Saint Blane lived from about 530 to 590. He was a monk born on the Isle of Bute who went on to found a monastery at what is now known as Dunblane. The wider picture in Scotland at the time is set out in our Historical Timeline.
Blane is said to have been born on the Isle of Bute and educated at a monastery in Ireland. He was a nephew of St Catan or Cathan, who in the mid 500s founded a monastery at the southern end of the Isle of Bute. St Catan was succeeded as abbot at the monastery, and bishop of the wider area, by Blane.

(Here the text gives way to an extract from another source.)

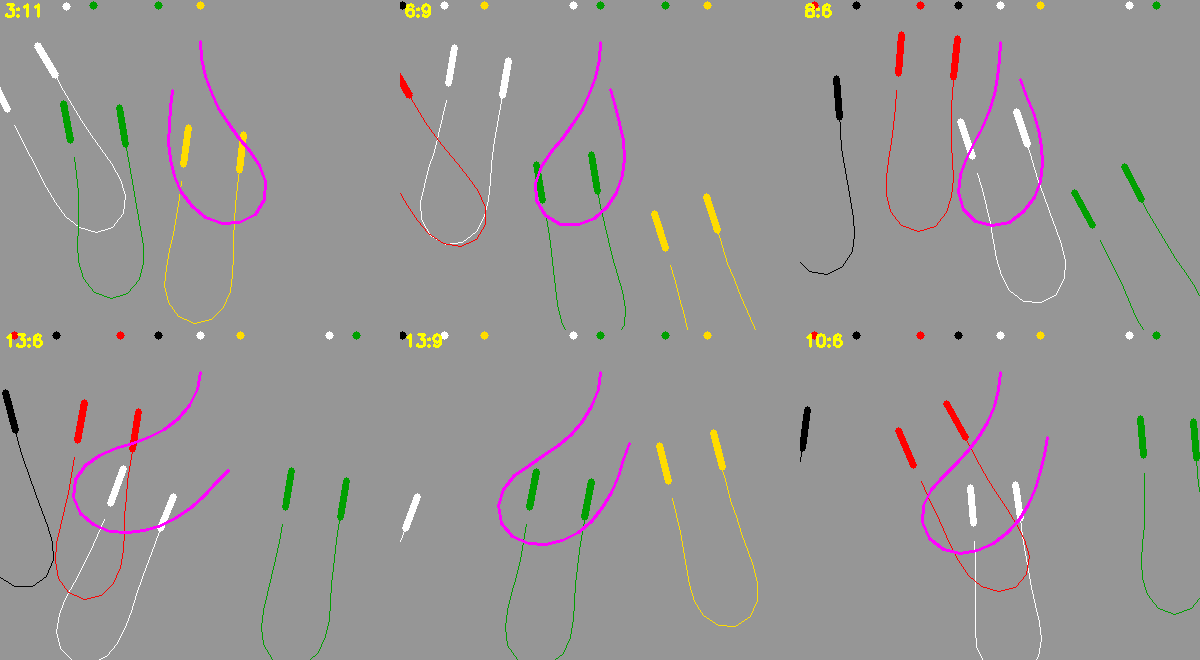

The monastery seems to have thrived until rendered unviable by Norse attacks in the years around 800. The ruins of St Blane's Church, built on the site of the monastery in the 1200s can still be seen.
St Blane moved from the Isle of Bute to central Scotland and established a monastery on the site of an old Roman fort (or "dun") five miles north of Stirling. This was redeveloped into a stone church in about 1150 in what by then was known as Dunblane, and this first stone church in turn formed the core of today's Dunblane Cathedral. After his death in 590, Blane's body was returned to Bute for burial there, at the monastery he had led and in the shadow of what is now called St Blane's Hill.
St Blane is also remembered in the name of the Blane Water, a river that flows in the shadow of the Campsie Fells; as well as in Strath Blane, the valley through which it flows; the village of Strathblane; and the Strathblane Hills, which form part of the Campsies.